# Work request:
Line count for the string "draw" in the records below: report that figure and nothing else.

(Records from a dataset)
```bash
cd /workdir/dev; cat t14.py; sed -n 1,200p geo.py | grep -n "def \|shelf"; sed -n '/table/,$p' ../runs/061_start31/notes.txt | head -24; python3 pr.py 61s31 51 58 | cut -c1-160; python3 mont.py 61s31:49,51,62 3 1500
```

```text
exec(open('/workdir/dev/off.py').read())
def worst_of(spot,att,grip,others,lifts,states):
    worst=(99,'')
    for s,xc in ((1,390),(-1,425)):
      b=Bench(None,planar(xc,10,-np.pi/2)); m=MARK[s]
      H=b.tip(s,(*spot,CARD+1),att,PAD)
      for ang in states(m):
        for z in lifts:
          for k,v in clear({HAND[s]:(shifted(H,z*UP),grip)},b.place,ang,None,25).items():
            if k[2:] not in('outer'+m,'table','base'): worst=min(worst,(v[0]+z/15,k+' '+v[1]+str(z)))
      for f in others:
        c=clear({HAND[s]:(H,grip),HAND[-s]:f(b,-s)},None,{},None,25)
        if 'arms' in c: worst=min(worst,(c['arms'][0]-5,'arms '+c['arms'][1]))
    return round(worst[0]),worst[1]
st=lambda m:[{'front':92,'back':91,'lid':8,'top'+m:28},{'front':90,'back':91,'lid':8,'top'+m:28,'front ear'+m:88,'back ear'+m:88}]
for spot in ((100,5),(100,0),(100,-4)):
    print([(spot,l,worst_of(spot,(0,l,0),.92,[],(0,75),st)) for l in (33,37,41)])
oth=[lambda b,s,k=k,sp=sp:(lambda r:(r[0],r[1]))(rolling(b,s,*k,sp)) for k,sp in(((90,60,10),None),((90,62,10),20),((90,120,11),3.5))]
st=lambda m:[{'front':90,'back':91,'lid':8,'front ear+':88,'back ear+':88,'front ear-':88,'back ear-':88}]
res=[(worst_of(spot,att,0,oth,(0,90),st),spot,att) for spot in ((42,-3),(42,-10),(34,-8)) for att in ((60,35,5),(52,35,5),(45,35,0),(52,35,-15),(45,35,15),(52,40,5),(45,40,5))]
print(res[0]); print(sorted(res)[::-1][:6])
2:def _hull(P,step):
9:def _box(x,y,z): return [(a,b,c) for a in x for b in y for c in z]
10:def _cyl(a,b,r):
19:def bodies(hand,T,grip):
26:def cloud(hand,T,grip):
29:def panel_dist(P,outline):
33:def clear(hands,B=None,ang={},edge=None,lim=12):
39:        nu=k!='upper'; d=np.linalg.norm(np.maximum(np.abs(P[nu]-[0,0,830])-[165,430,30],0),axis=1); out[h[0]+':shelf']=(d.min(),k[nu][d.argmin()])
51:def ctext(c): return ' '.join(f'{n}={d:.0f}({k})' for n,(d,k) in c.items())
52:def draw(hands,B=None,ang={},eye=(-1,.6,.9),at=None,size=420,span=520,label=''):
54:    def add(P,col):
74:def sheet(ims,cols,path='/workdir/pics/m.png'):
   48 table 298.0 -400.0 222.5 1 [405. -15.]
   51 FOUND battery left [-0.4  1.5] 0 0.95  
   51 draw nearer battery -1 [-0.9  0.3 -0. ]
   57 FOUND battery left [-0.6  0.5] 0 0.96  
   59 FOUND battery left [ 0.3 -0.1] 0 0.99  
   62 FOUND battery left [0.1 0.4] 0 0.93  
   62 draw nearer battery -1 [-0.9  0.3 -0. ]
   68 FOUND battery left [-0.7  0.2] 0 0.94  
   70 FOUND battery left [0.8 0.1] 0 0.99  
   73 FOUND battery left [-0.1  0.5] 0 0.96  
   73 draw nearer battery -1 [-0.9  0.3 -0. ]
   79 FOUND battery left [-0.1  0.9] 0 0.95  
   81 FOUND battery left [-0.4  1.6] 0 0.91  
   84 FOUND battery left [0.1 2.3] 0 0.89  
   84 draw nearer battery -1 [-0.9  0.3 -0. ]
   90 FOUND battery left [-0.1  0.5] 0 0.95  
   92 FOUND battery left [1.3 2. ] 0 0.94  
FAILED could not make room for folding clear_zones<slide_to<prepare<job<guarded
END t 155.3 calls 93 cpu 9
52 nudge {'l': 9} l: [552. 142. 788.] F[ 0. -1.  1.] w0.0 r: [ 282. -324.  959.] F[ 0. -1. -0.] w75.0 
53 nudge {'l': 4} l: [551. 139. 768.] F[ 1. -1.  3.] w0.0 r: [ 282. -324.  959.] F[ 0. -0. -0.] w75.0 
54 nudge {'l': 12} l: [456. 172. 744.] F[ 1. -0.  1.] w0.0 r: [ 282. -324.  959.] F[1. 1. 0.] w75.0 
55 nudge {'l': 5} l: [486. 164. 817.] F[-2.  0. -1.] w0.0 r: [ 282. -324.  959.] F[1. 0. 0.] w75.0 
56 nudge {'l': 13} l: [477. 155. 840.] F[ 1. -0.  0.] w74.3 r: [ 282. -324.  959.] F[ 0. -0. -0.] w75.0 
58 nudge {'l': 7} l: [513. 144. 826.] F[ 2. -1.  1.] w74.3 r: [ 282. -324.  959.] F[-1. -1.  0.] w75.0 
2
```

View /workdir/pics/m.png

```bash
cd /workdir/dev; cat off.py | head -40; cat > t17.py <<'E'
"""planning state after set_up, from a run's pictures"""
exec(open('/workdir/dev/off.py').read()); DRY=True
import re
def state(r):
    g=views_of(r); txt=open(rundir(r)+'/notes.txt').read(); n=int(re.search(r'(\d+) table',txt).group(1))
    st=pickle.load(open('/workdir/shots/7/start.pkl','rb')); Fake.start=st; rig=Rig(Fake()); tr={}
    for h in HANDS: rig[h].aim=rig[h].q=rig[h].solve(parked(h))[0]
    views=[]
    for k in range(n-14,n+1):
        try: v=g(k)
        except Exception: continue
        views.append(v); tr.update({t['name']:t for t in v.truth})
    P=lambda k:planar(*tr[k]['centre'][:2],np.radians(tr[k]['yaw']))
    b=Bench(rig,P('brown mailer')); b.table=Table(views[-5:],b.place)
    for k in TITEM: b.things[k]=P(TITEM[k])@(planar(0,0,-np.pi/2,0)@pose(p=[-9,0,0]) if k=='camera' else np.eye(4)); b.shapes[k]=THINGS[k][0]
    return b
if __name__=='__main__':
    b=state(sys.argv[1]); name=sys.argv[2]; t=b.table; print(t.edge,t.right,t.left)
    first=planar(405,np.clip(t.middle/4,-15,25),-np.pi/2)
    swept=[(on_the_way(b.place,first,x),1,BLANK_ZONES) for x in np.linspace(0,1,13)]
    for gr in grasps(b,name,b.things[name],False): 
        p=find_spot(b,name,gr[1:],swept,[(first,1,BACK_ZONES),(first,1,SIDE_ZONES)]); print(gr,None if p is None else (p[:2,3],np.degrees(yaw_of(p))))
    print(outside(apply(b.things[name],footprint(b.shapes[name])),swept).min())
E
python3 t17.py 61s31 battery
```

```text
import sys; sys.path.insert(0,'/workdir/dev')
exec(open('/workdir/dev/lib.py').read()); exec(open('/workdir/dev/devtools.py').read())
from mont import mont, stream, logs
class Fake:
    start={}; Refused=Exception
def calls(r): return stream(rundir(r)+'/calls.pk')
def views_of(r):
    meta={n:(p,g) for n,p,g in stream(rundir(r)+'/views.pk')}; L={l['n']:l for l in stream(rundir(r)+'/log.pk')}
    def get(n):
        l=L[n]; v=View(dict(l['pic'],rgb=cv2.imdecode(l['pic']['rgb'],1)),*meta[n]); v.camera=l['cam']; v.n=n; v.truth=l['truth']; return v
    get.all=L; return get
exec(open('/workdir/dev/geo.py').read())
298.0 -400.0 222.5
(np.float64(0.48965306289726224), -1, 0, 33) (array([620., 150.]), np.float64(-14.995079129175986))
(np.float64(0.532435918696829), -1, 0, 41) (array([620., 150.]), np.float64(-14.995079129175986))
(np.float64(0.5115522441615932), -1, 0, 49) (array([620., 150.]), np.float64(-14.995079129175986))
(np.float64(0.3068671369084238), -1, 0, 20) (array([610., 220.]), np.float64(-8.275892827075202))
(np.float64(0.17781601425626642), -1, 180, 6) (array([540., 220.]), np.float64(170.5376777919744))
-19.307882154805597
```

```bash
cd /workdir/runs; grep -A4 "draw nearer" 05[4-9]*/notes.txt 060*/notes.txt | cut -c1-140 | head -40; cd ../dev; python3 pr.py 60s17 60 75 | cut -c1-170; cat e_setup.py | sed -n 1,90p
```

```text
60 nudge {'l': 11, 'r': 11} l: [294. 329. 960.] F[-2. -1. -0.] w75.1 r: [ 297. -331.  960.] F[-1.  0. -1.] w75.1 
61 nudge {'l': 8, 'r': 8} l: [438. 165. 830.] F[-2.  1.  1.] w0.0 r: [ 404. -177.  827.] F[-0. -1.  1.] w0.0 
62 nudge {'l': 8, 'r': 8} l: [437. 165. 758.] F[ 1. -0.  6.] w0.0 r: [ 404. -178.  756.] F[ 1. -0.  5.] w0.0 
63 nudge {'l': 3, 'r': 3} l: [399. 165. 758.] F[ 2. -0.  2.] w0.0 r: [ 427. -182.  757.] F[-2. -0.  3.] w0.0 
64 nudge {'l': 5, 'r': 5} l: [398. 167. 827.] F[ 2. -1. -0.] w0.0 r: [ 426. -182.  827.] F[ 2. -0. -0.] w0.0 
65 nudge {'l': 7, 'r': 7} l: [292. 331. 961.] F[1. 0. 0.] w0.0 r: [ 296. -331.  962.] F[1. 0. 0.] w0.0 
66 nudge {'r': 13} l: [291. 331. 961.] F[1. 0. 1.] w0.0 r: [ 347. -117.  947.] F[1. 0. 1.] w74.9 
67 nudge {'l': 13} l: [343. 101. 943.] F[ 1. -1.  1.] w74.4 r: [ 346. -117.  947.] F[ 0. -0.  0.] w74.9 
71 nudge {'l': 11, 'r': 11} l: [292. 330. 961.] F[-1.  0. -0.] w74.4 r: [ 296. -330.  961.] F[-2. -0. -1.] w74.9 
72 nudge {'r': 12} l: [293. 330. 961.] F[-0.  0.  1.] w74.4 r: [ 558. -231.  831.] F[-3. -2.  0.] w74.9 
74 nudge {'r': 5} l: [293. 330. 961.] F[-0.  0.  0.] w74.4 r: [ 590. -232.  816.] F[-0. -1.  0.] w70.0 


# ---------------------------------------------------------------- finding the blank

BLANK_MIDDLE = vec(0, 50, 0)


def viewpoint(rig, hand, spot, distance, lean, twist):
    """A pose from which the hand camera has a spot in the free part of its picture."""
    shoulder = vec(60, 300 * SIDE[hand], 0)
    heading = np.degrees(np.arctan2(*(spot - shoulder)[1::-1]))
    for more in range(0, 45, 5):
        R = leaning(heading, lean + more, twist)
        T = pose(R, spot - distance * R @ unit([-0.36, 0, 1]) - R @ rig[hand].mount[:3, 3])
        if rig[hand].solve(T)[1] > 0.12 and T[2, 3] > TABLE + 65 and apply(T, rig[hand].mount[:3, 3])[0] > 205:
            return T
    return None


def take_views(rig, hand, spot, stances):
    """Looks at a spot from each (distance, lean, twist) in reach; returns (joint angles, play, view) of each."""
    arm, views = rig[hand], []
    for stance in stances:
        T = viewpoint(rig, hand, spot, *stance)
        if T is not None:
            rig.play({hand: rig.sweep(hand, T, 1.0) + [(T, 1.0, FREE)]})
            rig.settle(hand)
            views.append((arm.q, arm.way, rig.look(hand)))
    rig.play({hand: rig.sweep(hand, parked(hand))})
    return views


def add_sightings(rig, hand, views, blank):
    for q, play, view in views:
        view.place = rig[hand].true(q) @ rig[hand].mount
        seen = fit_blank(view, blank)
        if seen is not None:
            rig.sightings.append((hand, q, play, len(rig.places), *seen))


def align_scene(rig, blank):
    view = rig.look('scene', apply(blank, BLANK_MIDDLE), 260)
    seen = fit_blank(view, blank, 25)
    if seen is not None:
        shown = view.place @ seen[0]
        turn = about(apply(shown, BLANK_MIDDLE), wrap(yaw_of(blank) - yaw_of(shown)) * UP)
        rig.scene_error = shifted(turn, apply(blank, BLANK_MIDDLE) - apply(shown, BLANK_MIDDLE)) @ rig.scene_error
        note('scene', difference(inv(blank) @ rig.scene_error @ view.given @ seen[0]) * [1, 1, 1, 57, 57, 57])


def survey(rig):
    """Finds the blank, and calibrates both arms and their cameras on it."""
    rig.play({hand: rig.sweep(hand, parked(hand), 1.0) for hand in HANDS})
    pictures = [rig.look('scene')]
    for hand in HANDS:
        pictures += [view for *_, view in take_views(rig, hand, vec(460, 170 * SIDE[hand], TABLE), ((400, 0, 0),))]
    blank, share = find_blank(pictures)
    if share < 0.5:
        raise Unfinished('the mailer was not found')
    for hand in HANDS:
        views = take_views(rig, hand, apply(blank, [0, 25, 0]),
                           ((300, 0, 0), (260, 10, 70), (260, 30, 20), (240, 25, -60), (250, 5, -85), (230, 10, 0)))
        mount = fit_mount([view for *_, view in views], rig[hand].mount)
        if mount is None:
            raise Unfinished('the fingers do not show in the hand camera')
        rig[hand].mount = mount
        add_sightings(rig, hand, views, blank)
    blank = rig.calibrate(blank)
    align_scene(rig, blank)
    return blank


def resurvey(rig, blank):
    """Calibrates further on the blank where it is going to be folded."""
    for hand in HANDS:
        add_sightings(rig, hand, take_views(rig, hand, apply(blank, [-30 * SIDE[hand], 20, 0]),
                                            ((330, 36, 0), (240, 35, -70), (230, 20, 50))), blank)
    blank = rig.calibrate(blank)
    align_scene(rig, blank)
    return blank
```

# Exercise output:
6